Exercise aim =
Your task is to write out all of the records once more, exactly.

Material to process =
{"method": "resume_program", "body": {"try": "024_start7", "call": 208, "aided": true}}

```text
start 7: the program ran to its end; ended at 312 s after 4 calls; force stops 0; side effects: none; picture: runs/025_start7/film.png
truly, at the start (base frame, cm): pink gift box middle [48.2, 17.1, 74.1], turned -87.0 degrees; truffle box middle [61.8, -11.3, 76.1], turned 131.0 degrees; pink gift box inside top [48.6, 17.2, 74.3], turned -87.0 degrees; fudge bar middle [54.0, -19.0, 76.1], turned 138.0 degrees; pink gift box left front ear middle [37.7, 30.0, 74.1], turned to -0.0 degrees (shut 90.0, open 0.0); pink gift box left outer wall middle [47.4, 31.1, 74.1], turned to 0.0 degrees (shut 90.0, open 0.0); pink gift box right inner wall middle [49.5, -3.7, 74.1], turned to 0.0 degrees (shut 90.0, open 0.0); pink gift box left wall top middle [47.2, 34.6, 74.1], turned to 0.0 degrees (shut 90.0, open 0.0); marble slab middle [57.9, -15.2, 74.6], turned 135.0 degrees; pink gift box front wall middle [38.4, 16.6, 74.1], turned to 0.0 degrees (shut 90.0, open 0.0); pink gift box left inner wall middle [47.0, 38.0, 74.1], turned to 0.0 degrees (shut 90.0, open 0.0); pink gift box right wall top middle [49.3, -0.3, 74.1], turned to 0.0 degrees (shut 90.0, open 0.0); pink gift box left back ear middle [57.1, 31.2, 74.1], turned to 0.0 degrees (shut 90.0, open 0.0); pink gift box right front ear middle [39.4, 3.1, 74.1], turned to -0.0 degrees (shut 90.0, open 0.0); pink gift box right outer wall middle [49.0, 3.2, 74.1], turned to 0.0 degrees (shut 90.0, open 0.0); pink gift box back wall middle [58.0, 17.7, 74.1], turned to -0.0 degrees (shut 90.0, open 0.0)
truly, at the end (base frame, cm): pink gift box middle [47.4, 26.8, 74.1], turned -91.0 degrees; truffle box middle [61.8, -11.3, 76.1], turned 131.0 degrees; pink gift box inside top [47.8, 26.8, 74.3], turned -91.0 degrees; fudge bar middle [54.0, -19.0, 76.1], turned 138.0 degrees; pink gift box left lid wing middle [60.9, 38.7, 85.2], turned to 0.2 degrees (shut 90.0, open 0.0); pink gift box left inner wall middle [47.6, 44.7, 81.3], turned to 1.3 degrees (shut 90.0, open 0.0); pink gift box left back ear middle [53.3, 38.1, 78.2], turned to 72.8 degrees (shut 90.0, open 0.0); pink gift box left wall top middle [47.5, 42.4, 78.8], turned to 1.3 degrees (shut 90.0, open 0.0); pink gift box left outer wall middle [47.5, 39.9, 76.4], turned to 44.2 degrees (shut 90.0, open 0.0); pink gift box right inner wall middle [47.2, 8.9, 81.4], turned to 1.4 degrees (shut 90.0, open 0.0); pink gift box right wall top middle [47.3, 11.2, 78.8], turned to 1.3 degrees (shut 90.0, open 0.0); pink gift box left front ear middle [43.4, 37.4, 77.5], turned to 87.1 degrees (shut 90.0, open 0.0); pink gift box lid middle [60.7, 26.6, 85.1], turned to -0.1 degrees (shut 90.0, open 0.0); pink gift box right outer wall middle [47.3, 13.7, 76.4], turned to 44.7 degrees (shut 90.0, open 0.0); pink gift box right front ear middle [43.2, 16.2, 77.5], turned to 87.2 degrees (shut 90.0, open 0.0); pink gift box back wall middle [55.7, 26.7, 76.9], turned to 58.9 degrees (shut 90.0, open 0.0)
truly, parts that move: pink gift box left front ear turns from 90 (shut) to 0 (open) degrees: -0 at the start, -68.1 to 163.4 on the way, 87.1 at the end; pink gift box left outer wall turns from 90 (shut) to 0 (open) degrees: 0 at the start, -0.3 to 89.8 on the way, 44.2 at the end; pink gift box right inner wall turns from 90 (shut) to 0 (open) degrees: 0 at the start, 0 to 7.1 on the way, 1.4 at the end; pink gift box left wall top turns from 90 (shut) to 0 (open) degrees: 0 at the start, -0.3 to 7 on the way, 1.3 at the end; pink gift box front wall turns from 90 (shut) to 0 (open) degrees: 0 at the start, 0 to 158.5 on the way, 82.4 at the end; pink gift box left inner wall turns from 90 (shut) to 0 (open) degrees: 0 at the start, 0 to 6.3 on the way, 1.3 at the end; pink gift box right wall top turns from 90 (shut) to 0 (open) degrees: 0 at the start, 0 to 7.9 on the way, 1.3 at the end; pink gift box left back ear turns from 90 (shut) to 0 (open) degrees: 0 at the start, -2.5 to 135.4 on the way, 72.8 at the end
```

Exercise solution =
{"method": "resume_program", "body": {"try": "024_start7", "call": 208, "aided": true}}

```text
start 7: the program ran to its end; ended at 312 s after 4 calls; force stops 0; side effects: none; picture: runs/025_start7/film.png
truly, at the start (base frame, cm): pink gift box middle [48.2, 17.1, 74.1], turned -87.0 degrees; truffle box middle [61.8, -11.3, 76.1], turned 131.0 degrees; pink gift box inside top [48.6, 17.2, 74.3], turned -87.0 degrees; fudge bar middle [54.0, -19.0, 76.1], turned 138.0 degrees; pink gift box left front ear middle [37.7, 30.0, 74.1], turned to -0.0 degrees (shut 90.0, open 0.0); pink gift box left outer wall middle [47.4, 31.1, 74.1], turned to 0.0 degrees (shut 90.0, open 0.0); pink gift box right inner wall middle [49.5, -3.7, 74.1], turned to 0.0 degrees (shut 90.0, open 0.0); pink gift box left wall top middle [47.2, 34.6, 74.1], turned to 0.0 degrees (shut 90.0, open 0.0); marble slab middle [57.9, -15.2, 74.6], turned 135.0 degrees; pink gift box front wall middle [38.4, 16.6, 74.1], turned to 0.0 degrees (shut 90.0, open 0.0); pink gift box left inner wall middle [47.0, 38.0, 74.1], turned to 0.0 degrees (shut 90.0, open 0.0); pink gift box right wall top middle [49.3, -0.3, 74.1], turned to 0.0 degrees (shut 90.0, open 0.0); pink gift box left back ear middle [57.1, 31.2, 74.1], turned to 0.0 degrees (shut 90.0, open 0.0); pink gift box right front ear middle [39.4, 3.1, 74.1], turned to -0.0 degrees (shut 90.0, open 0.0); pink gift box right outer wall middle [49.0, 3.2, 74.1], turned to 0.0 degrees (shut 90.0, open 0.0); pink gift box back wall middle [58.0, 17.7, 74.1], turned to -0.0 degrees (shut 90.0, open 0.0)
truly, at the end (base frame, cm): pink gift box middle [47.4, 26.8, 74.1], turned -91.0 degrees; truffle box middle [61.8, -11.3, 76.1], turned 131.0 degrees; pink gift box inside top [47.8, 26.8, 74.3], turned -91.0 degrees; fudge bar middle [54.0, -19.0, 76.1], turned 138.0 degrees; pink gift box left lid wing middle [60.9, 38.7, 85.2], turned to 0.2 degrees (shut 90.0, open 0.0); pink gift box left inner wall middle [47.6, 44.7, 81.3], turned to 1.3 degrees (shut 90.0, open 0.0); pink gift box left back ear middle [53.3, 38.1, 78.2], turned to 72.8 degrees (shut 90.0, open 0.0); pink gift box left wall top middle [47.5, 42.4, 78.8], turned to 1.3 degrees (shut 90.0, open 0.0); pink gift box left outer wall middle [47.5, 39.9, 76.4], turned to 44.2 degrees (shut 90.0, open 0.0); pink gift box right inner wall middle [47.2, 8.9, 81.4], turned to 1.4 degrees (shut 90.0, open 0.0); pink gift box right wall top middle [47.3, 11.2, 78.8], turned to 1.3 degrees (shut 90.0, open 0.0); pink gift box left front ear middle [43.4, 37.4, 77.5], turned to 87.1 degrees (shut 90.0, open 0.0); pink gift box lid middle [60.7, 26.6, 85.1], turned to -0.1 degrees (shut 90.0, open 0.0); pink gift box right outer wall middle [47.3, 13.7, 76.4], turned to 44.7 degrees (shut 90.0, open 0.0); pink gift box right front ear middle [43.2, 16.2, 77.5], turned to 87.2 degrees (shut 90.0, open 0.0); pink gift box back wall middle [55.7, 26.7, 76.9], turned to 58.9 degrees (shut 90.0, open 0.0)
truly, parts that move: pink gift box left front ear turns from 90 (shut) to 0 (open) degrees: -0 at the start, -68.1 to 163.4 on the way, 87.1 at the end; pink gift box left outer wall turns from 90 (shut) to 0 (open) degrees: 0 at the start, -0.3 to 89.8 on the way, 44.2 at the end; pink gift box right inner wall turns from 90 (shut) to 0 (open) degrees: 0 at the start, 0 to 7.1 on the way, 1.4 at the end; pink gift box left wall top turns from 90 (shut) to 0 (open) degrees: 0 at the start, -0.3 to 7 on the way, 1.3 at the end; pink gift box front wall turns from 90 (shut) to 0 (open) degrees: 0 at the start, 0 to 158.5 on the way, 82.4 at the end; pink gift box left inner wall turns from 90 (shut) to 0 (open) degrees: 0 at the start, 0 to 6.3 on the way, 1.3 at the end; pink gift box right wall top turns from 90 (shut) to 0 (open) degrees: 0 at the start, 0 to 7.9 on the way, 1.3 at the end; pink gift box left back ear turns from 90 (shut) to 0 (open) degrees: 0 at the start, -2.5 to 135.4 on the way, 72.8 at the end
```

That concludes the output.